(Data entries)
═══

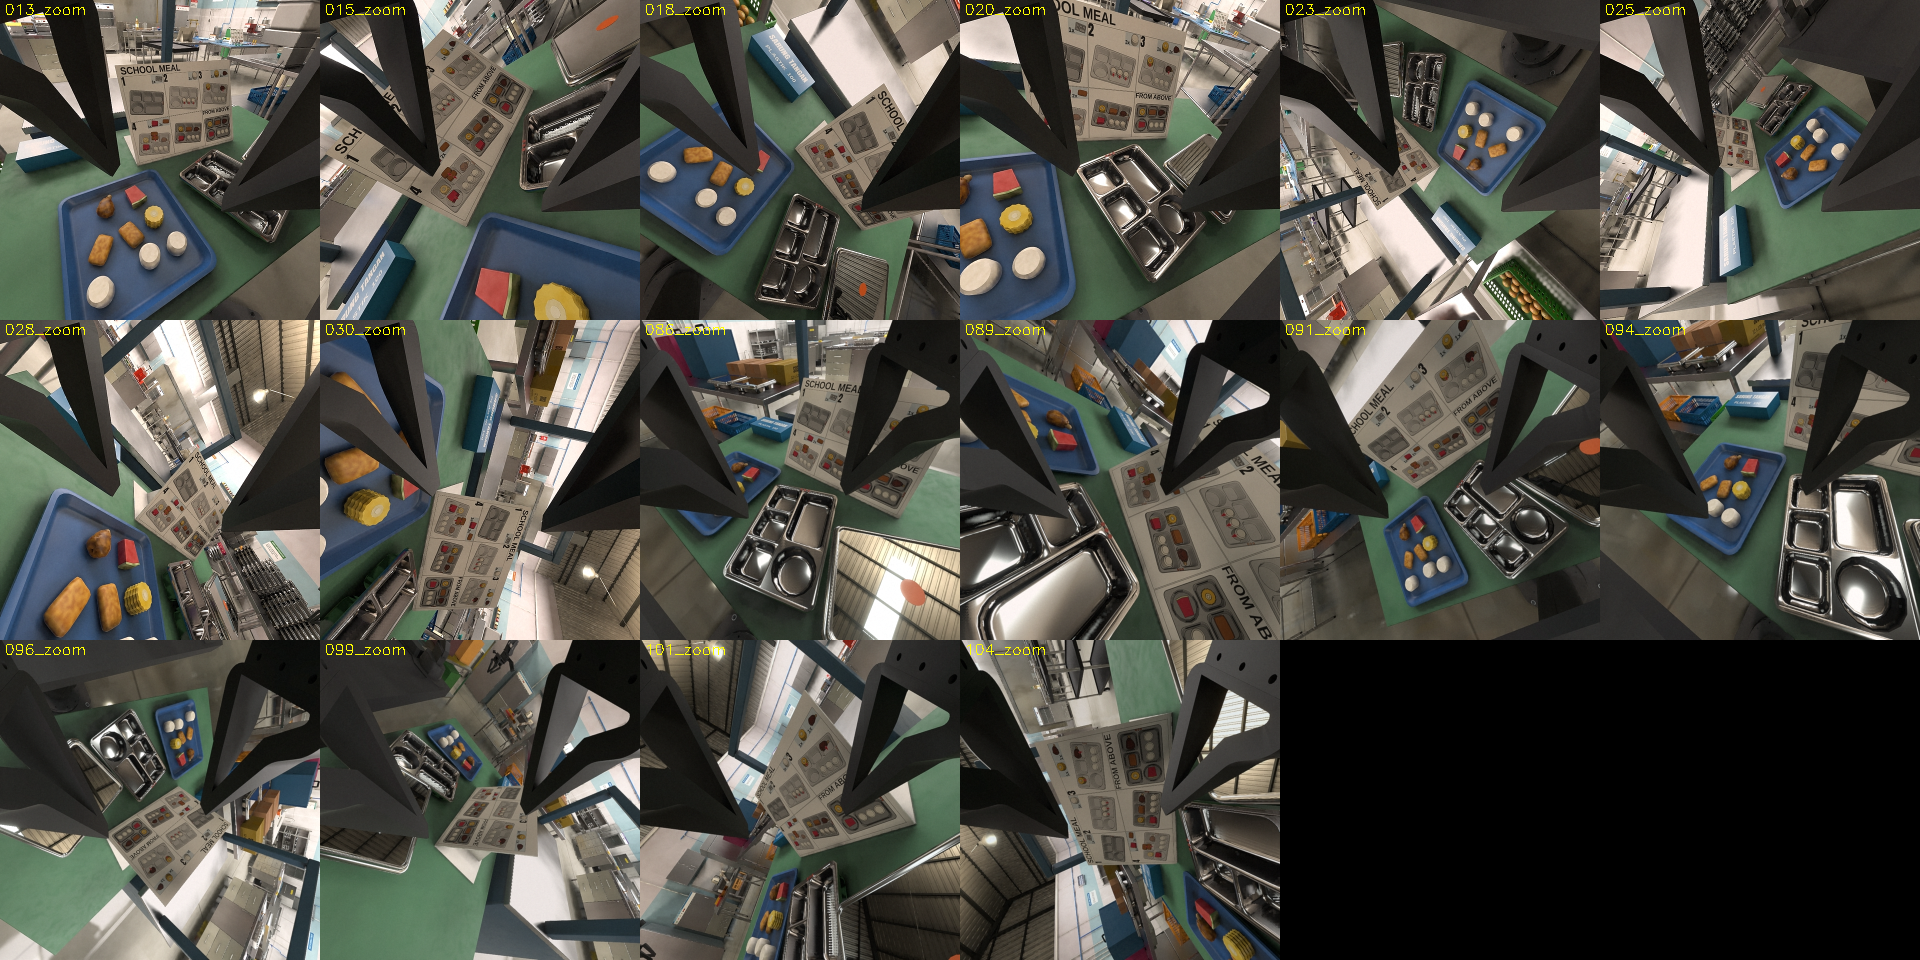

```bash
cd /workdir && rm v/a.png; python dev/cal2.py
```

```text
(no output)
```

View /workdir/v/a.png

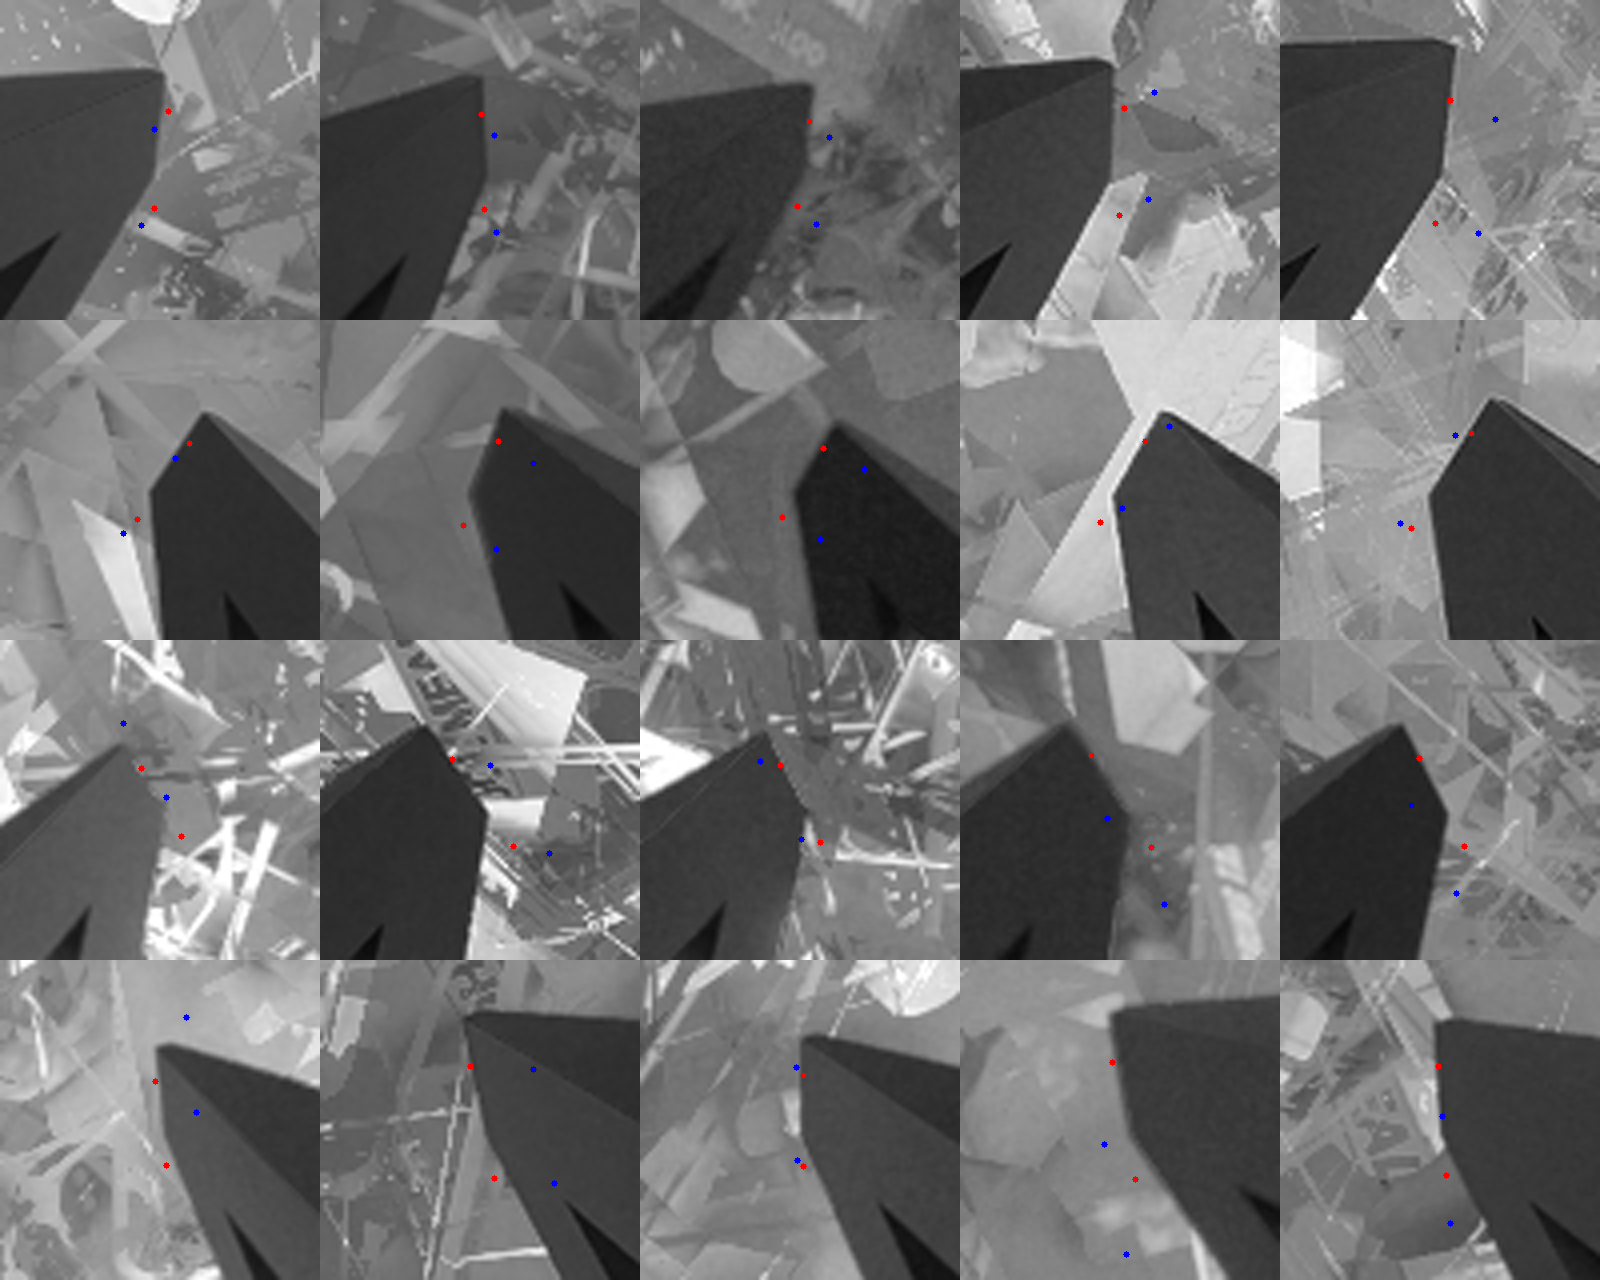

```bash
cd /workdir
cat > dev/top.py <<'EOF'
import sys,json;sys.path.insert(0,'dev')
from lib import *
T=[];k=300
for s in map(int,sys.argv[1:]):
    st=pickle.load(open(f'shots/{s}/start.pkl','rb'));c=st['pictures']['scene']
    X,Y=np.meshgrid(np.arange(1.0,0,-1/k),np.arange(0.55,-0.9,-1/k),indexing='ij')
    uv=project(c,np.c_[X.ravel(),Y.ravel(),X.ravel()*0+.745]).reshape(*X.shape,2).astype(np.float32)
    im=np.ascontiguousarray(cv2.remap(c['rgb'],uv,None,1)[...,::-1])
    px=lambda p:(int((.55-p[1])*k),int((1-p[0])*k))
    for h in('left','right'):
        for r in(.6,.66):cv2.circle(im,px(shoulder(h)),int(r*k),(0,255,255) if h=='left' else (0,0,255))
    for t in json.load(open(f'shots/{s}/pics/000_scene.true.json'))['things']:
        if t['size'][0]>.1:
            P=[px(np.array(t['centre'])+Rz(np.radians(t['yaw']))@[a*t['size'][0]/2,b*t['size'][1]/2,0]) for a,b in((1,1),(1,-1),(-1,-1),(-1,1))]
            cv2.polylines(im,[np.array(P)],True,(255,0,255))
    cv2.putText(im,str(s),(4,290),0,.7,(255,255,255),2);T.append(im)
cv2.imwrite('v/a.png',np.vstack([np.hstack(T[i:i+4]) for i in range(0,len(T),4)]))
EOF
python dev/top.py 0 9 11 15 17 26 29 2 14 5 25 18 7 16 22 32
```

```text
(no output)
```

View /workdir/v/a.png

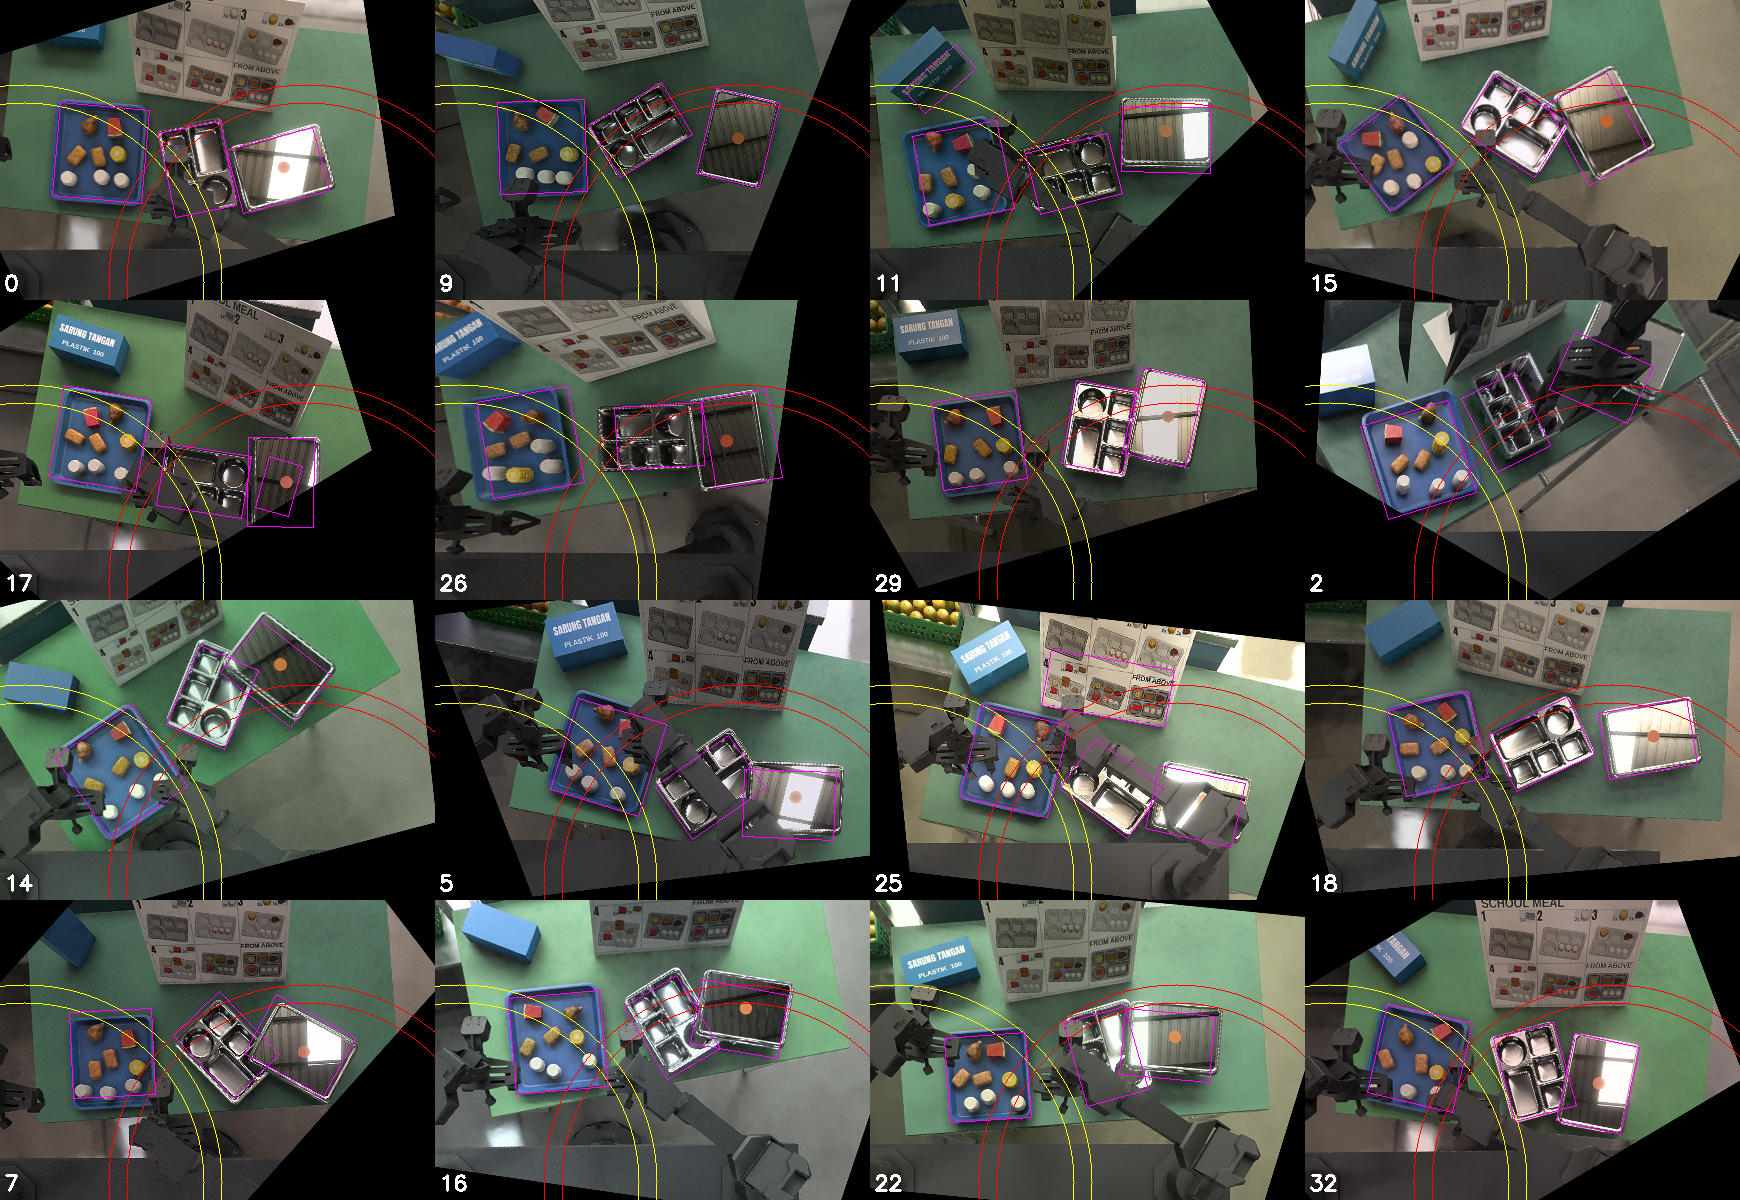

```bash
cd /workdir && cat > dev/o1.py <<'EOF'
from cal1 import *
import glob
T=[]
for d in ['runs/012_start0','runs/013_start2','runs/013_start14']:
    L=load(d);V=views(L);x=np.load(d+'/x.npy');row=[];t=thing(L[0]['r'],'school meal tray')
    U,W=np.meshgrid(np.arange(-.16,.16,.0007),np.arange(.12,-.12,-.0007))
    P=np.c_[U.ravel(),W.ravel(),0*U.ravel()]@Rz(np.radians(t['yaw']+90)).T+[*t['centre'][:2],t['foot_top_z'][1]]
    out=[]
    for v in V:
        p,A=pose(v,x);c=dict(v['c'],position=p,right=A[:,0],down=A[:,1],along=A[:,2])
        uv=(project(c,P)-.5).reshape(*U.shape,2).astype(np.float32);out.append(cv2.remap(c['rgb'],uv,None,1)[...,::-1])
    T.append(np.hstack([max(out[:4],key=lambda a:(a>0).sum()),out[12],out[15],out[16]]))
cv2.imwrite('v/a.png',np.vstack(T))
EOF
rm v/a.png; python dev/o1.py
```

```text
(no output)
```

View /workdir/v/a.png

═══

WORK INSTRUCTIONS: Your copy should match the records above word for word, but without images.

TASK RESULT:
```bash
cd /workdir && rm v/a.png; python dev/cal2.py
```

```text
(no output)
```

View /workdir/v/a.png


```bash
cd /workdir
cat > dev/top.py <<'EOF'
import sys,json;sys.path.insert(0,'dev')
from lib import *
T=[];k=300
for s in map(int,sys.argv[1:]):
    st=pickle.load(open(f'shots/{s}/start.pkl','rb'));c=st['pictures']['scene']
    X,Y=np.meshgrid(np.arange(1.0,0,-1/k),np.arange(0.55,-0.9,-1/k),indexing='ij')
    uv=project(c,np.c_[X.ravel(),Y.ravel(),X.ravel()*0+.745]).reshape(*X.shape,2).astype(np.float32)
    im=np.ascontiguousarray(cv2.remap(c['rgb'],uv,None,1)[...,::-1])
    px=lambda p:(int((.55-p[1])*k),int((1-p[0])*k))
    for h in('left','right'):
        for r in(.6,.66):cv2.circle(im,px(shoulder(h)),int(r*k),(0,255,255) if h=='left' else (0,0,255))
    for t in json.load(open(f'shots/{s}/pics/000_scene.true.json'))['things']:
        if t['size'][0]>.1:
            P=[px(np.array(t['centre'])+Rz(np.radians(t['yaw']))@[a*t['size'][0]/2,b*t['size'][1]/2,0]) for a,b in((1,1),(1,-1),(-1,-1),(-1,1))]
            cv2.polylines(im,[np.array(P)],True,(255,0,255))
    cv2.putText(im,str(s),(4,290),0,.7,(255,255,255),2);T.append(im)
cv2.imwrite('v/a.png',np.vstack([np.hstack(T[i:i+4]) for i in range(0,len(T),4)]))
EOF
python dev/top.py 0 9 11 15 17 26 29 2 14 5 25 18 7 16 22 32
```

```text
(no output)
```

View /workdir/v/a.png


```bash
cd /workdir && cat > dev/o1.py <<'EOF'
from cal1 import *
import glob
T=[]
for d in ['runs/012_start0','runs/013_start2','runs/013_start14']:
    L=load(d);V=views(L);x=np.load(d+'/x.npy');row=[];t=thing(L[0]['r'],'school meal tray')
    U,W=np.meshgrid(np.arange(-.16,.16,.0007),np.arange(.12,-.12,-.0007))
    P=np.c_[U.ravel(),W.ravel(),0*U.ravel()]@Rz(np.radians(t['yaw']+90)).T+[*t['centre'][:2],t['foot_top_z'][1]]
    out=[]
    for v in V:
        p,A=pose(v,x);c=dict(v['c'],position=p,right=A[:,0],down=A[:,1],along=A[:,2])
        uv=(project(c,P)-.5).reshape(*U.shape,2).astype(np.float32);out.append(cv2.remap(c['rgb'],uv,None,1)[...,::-1])
    T.append(np.hstack([max(out[:4],key=lambda a:(a>0).sum()),out[12],out[15],out[16]]))
cv2.imwrite('v/a.png',np.vstack(T))
EOF
rm v/a.png; python dev/o1.py
```

```text
(no output)
```

View /workdir/v/a.png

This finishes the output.